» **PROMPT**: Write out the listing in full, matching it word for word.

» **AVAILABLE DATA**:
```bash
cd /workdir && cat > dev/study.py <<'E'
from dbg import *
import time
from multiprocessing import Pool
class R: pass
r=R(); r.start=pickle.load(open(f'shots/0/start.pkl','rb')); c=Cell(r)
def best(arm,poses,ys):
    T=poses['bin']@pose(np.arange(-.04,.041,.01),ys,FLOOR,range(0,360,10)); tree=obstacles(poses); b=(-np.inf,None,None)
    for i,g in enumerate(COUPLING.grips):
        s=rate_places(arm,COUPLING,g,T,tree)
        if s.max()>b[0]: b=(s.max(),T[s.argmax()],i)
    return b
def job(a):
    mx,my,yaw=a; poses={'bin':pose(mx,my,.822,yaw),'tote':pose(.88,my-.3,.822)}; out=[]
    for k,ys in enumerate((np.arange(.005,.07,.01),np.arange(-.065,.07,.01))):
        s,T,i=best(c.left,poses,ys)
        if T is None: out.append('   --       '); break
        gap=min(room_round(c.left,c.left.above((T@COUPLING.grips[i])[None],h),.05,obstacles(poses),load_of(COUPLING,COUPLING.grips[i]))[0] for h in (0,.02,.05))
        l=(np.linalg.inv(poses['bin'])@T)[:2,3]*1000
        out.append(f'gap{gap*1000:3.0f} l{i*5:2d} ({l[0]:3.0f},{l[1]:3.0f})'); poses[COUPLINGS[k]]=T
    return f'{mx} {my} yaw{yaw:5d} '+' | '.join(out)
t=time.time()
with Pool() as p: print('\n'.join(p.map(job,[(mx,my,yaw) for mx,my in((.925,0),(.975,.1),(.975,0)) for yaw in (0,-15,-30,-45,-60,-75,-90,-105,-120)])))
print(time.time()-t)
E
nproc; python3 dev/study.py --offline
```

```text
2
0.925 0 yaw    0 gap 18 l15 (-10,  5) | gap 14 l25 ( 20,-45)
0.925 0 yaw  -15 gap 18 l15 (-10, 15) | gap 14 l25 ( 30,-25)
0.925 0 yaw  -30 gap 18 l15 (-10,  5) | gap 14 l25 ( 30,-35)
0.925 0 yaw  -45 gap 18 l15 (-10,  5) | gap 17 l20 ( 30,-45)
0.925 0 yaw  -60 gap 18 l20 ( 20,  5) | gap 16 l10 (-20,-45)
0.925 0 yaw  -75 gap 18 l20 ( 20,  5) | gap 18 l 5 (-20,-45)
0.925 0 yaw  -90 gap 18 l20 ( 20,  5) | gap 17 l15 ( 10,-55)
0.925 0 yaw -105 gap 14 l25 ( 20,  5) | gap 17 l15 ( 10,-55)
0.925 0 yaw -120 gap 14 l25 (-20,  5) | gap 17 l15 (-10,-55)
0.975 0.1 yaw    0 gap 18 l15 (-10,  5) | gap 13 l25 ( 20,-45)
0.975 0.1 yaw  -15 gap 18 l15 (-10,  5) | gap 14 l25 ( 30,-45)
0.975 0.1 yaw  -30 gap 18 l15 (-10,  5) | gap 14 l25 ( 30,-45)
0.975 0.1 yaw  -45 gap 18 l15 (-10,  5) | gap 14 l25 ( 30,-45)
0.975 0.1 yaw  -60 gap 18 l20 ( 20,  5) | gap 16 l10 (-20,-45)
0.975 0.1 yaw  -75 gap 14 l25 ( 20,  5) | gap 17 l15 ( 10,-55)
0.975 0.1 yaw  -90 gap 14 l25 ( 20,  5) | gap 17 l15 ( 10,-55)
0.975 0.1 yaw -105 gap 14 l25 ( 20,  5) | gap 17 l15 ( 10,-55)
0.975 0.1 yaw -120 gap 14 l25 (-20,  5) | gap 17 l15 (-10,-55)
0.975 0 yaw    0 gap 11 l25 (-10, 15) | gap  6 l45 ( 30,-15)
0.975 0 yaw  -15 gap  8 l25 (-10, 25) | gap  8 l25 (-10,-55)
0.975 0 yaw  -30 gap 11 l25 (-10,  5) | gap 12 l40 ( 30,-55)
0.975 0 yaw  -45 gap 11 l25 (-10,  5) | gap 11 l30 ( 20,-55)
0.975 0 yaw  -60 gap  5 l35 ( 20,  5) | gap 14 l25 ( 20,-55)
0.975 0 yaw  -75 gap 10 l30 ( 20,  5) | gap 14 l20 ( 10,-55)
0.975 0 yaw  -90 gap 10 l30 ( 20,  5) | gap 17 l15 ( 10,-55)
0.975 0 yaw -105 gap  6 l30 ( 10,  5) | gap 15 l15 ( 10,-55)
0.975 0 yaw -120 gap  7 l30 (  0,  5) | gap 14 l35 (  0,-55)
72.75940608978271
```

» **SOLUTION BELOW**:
```bash
cd /workdir && cat > dev/study.py <<'E'
from dbg import *
import time
from multiprocessing import Pool
class R: pass
r=R(); r.start=pickle.load(open(f'shots/0/start.pkl','rb')); c=Cell(r)
def best(arm,poses,ys):
    T=poses['bin']@pose(np.arange(-.04,.041,.01),ys,FLOOR,range(0,360,10)); tree=obstacles(poses); b=(-np.inf,None,None)
    for i,g in enumerate(COUPLING.grips):
        s=rate_places(arm,COUPLING,g,T,tree)
        if s.max()>b[0]: b=(s.max(),T[s.argmax()],i)
    return b
def job(a):
    mx,my,yaw=a; poses={'bin':pose(mx,my,.822,yaw),'tote':pose(.88,my-.3,.822)}; out=[]
    for k,ys in enumerate((np.arange(.005,.07,.01),np.arange(-.065,.07,.01))):
        s,T,i=best(c.left,poses,ys)
        if T is None: out.append('   --       '); break
        gap=min(room_round(c.left,c.left.above((T@COUPLING.grips[i])[None],h),.05,obstacles(poses),load_of(COUPLING,COUPLING.grips[i]))[0] for h in (0,.02,.05))
        l=(np.linalg.inv(poses['bin'])@T)[:2,3]*1000
        out.append(f'gap{gap*1000:3.0f} l{i*5:2d} ({l[0]:3.0f},{l[1]:3.0f})'); poses[COUPLINGS[k]]=T
    return f'{mx} {my} yaw{yaw:5d} '+' | '.join(out)
t=time.time()
with Pool() as p: print('\n'.join(p.map(job,[(mx,my,yaw) for mx,my in((.925,0),(.975,.1),(.975,0)) for yaw in (0,-15,-30,-45,-60,-75,-90,-105,-120)])))
print(time.time()-t)
E
nproc; python3 dev/study.py --offline
```

```text
2
0.925 0 yaw    0 gap 18 l15 (-10,  5) | gap 14 l25 ( 20,-45)
0.925 0 yaw  -15 gap 18 l15 (-10, 15) | gap 14 l25 ( 30,-25)
0.925 0 yaw  -30 gap 18 l15 (-10,  5) | gap 14 l25 ( 30,-35)
0.925 0 yaw  -45 gap 18 l15 (-10,  5) | gap 17 l20 ( 30,-45)
0.925 0 yaw  -60 gap 18 l20 ( 20,  5) | gap 16 l10 (-20,-45)
0.925 0 yaw  -75 gap 18 l20 ( 20,  5) | gap 18 l 5 (-20,-45)
0.925 0 yaw  -90 gap 18 l20 ( 20,  5) | gap 17 l15 ( 10,-55)
0.925 0 yaw -105 gap 14 l25 ( 20,  5) | gap 17 l15 ( 10,-55)
0.925 0 yaw -120 gap 14 l25 (-20,  5) | gap 17 l15 (-10,-55)
0.975 0.1 yaw    0 gap 18 l15 (-10,  5) | gap 13 l25 ( 20,-45)
0.975 0.1 yaw  -15 gap 18 l15 (-10,  5) | gap 14 l25 ( 30,-45)
0.975 0.1 yaw  -30 gap 18 l15 (-10,  5) | gap 14 l25 ( 30,-45)
0.975 0.1 yaw  -45 gap 18 l15 (-10,  5) | gap 14 l25 ( 30,-45)
0.975 0.1 yaw  -60 gap 18 l20 ( 20,  5) | gap 16 l10 (-20,-45)
0.975 0.1 yaw  -75 gap 14 l25 ( 20,  5) | gap 17 l15 ( 10,-55)
0.975 0.1 yaw  -90 gap 14 l25 ( 20,  5) | gap 17 l15 ( 10,-55)
0.975 0.1 yaw -105 gap 14 l25 ( 20,  5) | gap 17 l15 ( 10,-55)
0.975 0.1 yaw -120 gap 14 l25 (-20,  5) | gap 17 l15 (-10,-55)
0.975 0 yaw    0 gap 11 l25 (-10, 15) | gap  6 l45 ( 30,-15)
0.975 0 yaw  -15 gap  8 l25 (-10, 25) | gap  8 l25 (-10,-55)
0.975 0 yaw  -30 gap 11 l25 (-10,  5) | gap 12 l40 ( 30,-55)
0.975 0 yaw  -45 gap 11 l25 (-10,  5) | gap 11 l30 ( 20,-55)
0.975 0 yaw  -60 gap  5 l35 ( 20,  5) | gap 14 l25 ( 20,-55)
0.975 0 yaw  -75 gap 10 l30 ( 20,  5) | gap 14 l20 ( 10,-55)
0.975 0 yaw  -90 gap 10 l30 ( 20,  5) | gap 17 l15 ( 10,-55)
0.975 0 yaw -105 gap  6 l30 ( 10,  5) | gap 15 l15 ( 10,-55)
0.975 0 yaw -120 gap  7 l30 (  0,  5) | gap 14 l35 (  0,-55)
72.75940608978271
```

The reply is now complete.